Taking a longer term view, the fleet of major Australian ships over 2,000 deadweight tonnes with coastal licences is in sharp decline, plummeting from 30 vessels in 2006-07 to just fifteen in 2013-14, halving the number of vessels in just seven years. Over a 12-year period between 2000 and 2012, shipping's share of Australian freight fell from 27 per cent of our freight tasks to just under 17 per cent, while the volume of freight across Australia grew by 57 per cent. Even looking forward, the picture is not much rosier. Between 2010 and 2030—over broadly the next 20 years—Australia's freight task is expected to grow by 80 per cent but coastal shipping itself is only expected to grow by 15 per cent, meaning that its relative share of our freight task will continue to decline.

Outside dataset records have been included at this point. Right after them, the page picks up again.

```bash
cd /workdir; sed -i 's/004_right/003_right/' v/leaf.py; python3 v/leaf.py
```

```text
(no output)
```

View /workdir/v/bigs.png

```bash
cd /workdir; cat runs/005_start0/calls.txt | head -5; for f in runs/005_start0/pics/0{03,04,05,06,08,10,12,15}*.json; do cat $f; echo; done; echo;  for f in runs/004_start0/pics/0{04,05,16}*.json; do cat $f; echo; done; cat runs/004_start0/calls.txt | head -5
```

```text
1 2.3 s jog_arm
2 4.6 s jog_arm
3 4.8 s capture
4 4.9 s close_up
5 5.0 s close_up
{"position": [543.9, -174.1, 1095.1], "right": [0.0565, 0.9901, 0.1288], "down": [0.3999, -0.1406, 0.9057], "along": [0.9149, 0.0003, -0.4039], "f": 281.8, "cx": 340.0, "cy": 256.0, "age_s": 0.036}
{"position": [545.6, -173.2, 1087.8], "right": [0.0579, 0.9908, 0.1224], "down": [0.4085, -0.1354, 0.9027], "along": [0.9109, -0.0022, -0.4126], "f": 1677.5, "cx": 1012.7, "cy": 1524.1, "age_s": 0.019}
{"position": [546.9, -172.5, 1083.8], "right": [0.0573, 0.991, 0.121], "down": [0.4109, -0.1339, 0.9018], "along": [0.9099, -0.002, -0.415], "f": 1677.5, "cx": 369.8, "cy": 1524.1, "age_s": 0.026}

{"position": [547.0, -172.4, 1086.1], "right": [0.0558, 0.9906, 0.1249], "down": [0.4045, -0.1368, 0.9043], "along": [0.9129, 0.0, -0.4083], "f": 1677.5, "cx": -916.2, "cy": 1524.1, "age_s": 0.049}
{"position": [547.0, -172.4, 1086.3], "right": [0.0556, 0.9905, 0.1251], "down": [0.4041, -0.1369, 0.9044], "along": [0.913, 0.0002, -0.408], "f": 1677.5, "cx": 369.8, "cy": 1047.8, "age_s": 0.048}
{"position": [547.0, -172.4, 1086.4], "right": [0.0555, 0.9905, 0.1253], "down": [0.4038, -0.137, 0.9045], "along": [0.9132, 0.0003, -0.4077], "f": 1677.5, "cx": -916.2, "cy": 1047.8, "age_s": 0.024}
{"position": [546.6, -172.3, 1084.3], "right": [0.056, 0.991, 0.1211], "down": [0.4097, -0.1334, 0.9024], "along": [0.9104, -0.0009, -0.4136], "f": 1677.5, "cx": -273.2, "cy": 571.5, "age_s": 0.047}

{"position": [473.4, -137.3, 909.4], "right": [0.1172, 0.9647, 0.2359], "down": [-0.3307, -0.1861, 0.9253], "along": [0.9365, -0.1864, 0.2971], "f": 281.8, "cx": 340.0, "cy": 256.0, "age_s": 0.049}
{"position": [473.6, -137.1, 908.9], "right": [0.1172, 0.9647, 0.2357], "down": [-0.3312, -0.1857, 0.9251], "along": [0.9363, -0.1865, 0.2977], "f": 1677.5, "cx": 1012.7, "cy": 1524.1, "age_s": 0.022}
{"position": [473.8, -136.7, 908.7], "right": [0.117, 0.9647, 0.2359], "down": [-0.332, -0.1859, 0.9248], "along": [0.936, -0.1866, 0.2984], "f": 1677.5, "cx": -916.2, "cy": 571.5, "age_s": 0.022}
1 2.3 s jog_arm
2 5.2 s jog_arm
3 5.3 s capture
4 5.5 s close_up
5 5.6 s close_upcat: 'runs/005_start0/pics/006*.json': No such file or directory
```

That decline is being driven by basic economics and basic costs. I am often told by manufacturers in particular that the cost of bringing or moving Australian freight along coastlines is so excessive that it is much cheaper to import from overseas products that compete against our domestic manufacturers or farmers, because of the differential in freight costs. One example that I will mention is that a soft drink manufacturer in Melbourne reported to me that it is cheaper to import sugar from Brazil than to import sugar from North Queensland. That sugar is priced on a world market, so there is no difference in the price of the raw sugar FOB, but the difference is completely to do with the difference in the freight costs and other transaction costs of shipping between overseas shipping and coastal shipping in Australia. So something has to be done.

The government has a plan to liberalise the stagnant and stultifying regulations that were introduced by the Labor Party. The government has a plan to increase the amount of freight that goes by coastal shipping and, ultimately, to also increase the number of Australian employees on those ships. We will set minimum numbers of Australian employees on coastal ships as part of those reforms. Unfortunately, those reforms are being blocked at the moment. There will be no sunlight for the Australian coastal shipping industry if we simply maintain the existing set of regulations, which are clearly not doing anyone any favours.

I support schedule 1 of this bill because it will deliver those multimillion dollar savings, albeit small savings in the context of the entire budget. But you count your pennies and eventually you end up saving pounds, and that is what this government is doing with this bill here. This bill also looks at the research and development tax incentives and offsets that exist in our legislation, and it seeks to slightly modify those. I am a big supporter of R&D tax system. Indeed, we were a trailblazer among the world in introducing R&D tax credits of the kind that we have in Australia. Other countries—particularly developed countries—ultimately, have largely followed us in introducing things like this. But the good thing about our R&D tax system is that it is largely generic and it does not seek to pick winners or identify particular sectors where we here think we know better than private businesses and private financiers in the real world. What we seek to do is provide a generic support for all types of R&D across our economy, and, ultimately, let those who are putting their own money at risk make the decisions about which businesses deserve their particular support and funding.

In saying that, it is a costly element of the budget. Indeed, I do not have the figures in front of me, but when I was an economist at the Productivity Commission we used to estimate government assistance at around $17 billion a year, and a good $8 billion or so of that was made up just of this particular measure. As I say, it is something that should be supported and is supported by both sides of politics; nonetheless, it is a very costly form of industry assistance on the whole. So the government has announced a slight reduction in the offset rates for the R&D tax incentive. The current offset rates of 45 per cent and 40 per cent, depending on the size of the business, will reduce by 1.5 percentage points to 43.5 per cent and 38.5 per cent respectively.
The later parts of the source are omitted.